8. Notice the following in the Get_Gyro_data subsystem:

  • The input port is supplied with a value of '0x01' to be written to the POWER Management Register.
  • The I2C Master Read block connected to the Display block ensures that the correct data is written to the POWER Management Register. The I2C Read block uses the same settings as the I2C Write block.
  • For both the subsystems the priority of the I2C Write block is set to 1. The priority of the I2C Read block is set to any value higher than 1 to ensure you read the value of the POWER_CTL/POWER Management Register after it is set. To set the Priority of a block, right click on the block > Properties > General > Priority. To know more about block priorities and their impact on block execution order, refer to Set Block Properties.

9. Similar to the Task 4, run the model in External Mode.

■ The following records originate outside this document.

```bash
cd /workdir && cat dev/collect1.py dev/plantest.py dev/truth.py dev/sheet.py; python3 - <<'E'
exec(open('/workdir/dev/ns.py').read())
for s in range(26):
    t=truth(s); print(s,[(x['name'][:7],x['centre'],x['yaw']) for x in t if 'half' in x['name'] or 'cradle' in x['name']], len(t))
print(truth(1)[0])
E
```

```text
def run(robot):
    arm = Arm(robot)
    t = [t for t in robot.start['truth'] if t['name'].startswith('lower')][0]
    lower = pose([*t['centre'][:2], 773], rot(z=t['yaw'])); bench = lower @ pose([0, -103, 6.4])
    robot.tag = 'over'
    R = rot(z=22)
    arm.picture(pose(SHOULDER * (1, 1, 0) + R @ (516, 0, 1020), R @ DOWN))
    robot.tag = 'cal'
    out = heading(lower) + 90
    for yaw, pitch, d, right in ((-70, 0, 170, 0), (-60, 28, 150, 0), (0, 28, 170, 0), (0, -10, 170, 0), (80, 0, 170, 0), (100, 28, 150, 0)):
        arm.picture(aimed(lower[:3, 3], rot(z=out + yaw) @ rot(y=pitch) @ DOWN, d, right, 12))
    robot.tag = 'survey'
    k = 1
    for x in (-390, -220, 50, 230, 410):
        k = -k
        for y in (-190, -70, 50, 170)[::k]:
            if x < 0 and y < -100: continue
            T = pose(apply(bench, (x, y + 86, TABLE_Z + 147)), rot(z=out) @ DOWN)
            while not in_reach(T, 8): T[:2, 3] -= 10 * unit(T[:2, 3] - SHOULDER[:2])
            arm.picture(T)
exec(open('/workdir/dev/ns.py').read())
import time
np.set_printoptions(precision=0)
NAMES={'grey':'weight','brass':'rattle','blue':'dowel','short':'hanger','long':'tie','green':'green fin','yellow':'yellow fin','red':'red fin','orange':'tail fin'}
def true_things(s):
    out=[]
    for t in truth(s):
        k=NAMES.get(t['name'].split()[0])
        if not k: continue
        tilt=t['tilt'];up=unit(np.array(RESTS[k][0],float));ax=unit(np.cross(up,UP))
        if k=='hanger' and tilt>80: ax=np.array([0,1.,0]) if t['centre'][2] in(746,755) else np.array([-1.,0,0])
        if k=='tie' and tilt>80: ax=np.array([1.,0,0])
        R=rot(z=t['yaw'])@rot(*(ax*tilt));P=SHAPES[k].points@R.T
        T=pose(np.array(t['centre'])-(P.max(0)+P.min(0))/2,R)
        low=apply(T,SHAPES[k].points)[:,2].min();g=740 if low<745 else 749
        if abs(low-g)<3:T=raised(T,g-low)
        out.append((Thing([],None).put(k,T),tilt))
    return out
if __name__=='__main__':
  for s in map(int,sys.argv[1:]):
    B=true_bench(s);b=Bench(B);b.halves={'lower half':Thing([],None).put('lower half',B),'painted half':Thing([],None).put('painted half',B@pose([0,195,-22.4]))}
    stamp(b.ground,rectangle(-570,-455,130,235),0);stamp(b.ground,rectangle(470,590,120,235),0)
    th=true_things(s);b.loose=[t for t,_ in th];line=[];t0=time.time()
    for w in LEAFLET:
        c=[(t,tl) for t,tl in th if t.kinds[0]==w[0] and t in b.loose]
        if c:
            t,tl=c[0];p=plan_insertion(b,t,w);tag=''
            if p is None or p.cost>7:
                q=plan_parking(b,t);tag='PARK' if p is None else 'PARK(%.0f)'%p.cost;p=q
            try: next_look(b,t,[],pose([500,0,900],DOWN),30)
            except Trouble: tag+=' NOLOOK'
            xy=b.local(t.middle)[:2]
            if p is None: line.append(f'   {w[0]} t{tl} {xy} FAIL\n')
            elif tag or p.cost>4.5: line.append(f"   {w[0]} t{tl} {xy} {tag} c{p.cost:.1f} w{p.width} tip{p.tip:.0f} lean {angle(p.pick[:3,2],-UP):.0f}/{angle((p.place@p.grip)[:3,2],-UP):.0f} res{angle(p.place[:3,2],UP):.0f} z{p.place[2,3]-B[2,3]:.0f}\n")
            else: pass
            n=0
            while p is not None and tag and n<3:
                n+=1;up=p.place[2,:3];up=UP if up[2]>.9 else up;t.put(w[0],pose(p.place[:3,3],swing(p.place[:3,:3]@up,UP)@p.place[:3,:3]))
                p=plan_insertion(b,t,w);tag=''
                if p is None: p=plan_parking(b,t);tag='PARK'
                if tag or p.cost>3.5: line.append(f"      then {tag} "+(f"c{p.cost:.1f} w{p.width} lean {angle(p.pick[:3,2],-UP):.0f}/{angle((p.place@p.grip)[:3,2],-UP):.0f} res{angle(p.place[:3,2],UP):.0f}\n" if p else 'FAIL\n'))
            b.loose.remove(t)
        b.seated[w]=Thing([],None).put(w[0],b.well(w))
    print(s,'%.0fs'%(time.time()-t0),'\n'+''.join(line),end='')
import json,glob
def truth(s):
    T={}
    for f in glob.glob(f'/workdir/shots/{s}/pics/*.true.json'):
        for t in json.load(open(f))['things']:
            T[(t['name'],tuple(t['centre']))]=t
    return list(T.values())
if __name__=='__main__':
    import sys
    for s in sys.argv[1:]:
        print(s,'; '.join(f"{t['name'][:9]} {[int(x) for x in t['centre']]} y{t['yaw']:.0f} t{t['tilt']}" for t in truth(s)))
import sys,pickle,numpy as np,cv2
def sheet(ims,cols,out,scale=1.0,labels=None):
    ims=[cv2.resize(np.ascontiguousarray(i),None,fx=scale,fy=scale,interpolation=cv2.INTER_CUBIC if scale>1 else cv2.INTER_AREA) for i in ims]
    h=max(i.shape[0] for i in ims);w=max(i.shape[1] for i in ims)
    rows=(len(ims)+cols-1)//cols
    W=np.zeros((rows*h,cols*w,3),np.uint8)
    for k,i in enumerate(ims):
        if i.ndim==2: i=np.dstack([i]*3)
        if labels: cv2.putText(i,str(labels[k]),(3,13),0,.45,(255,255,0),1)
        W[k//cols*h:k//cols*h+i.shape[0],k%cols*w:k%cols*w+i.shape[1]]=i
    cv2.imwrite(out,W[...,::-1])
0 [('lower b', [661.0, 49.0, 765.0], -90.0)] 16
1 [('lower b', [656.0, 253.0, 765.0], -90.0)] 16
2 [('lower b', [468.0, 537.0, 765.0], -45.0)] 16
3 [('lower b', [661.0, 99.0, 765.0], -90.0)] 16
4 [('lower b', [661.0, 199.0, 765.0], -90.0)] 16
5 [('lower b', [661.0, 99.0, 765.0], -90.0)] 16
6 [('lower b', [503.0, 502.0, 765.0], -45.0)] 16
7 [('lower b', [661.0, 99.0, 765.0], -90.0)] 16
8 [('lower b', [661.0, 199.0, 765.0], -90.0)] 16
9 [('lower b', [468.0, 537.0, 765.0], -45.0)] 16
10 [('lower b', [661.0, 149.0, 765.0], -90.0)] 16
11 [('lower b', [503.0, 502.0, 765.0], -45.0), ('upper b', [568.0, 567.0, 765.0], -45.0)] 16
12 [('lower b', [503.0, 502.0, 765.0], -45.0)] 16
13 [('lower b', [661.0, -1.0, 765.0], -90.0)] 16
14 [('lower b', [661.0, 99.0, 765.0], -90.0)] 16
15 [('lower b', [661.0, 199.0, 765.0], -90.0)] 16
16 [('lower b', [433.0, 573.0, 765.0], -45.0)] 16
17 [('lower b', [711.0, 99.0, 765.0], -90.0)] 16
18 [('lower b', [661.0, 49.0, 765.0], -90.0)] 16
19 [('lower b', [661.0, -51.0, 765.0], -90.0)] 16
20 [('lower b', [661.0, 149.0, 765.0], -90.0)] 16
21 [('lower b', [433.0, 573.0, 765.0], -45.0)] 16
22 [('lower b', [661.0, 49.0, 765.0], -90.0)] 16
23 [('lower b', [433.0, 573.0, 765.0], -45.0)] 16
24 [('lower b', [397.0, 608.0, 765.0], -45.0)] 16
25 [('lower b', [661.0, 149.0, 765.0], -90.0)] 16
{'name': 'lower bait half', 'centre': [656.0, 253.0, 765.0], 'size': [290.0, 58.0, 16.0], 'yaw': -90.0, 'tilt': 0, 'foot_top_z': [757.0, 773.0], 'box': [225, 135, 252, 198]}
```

Note:- In the case of external mode default 'serial transmit'(USBTX) and serial receive(USBRX) is used. The corresponding GPIO pins for USBTX and USBRX is D1 and D0 respectively. This will require editing other serial transmit and serial receive pin in case of running SCI blocks in external mode. To edit these settings go to the "Simulation > Model Configuration Parameters > Hardware Implementation > Target Hardware Resources > SCI" and edit appropriate Pins for Receive Pin and Transmit Pin. If you would like to build and deploy the code on hardware without running external mode, keep the default settings as it is in the Simulation > Model Configuration Parameters > Hardware Implementation > Target Hardware Resources > SCI.

Other Things to Try

  • Configure the TMP102 sensor to restore the output to 12-bit.
  • Change the conversion rate of the ADC in the sensor using the Configuration Register. Refer to the Continuous-Conversion Mode and the Configuration Register sections in TMP102 datasheet for more details.
  • Refer to the TMP102 datasheet and try to configure TMP102 to run in Shutdown Mode and/or Comparator Mode. Try to change the values of High-and-Low-Limit-Registers.
  • Refer to the ADXL345 datasheet and try to configure ADXL345 in different g Range settings using DATA FORMAT register.
  • Refer to the ITG3200 datasheet and try to configure ITG3200 in different CLK_SEL modes.
  • Follow the steps in this example to communicate to other I2C based sensors.

Summary

This example showed how to program your STMicroelectronics Nucleo board to configure and read sensor data from an I2C based sensors. In this example you learned how to:

  • Communicate with an I2C based sensor.
  • Program the STMicroelectronics Nucleo board to write data to and read data from specific registers on the I2C based sensor.
  • Initialize the sensor with some advanced settings.

You can use this example as a reference to access other I2C based sensors.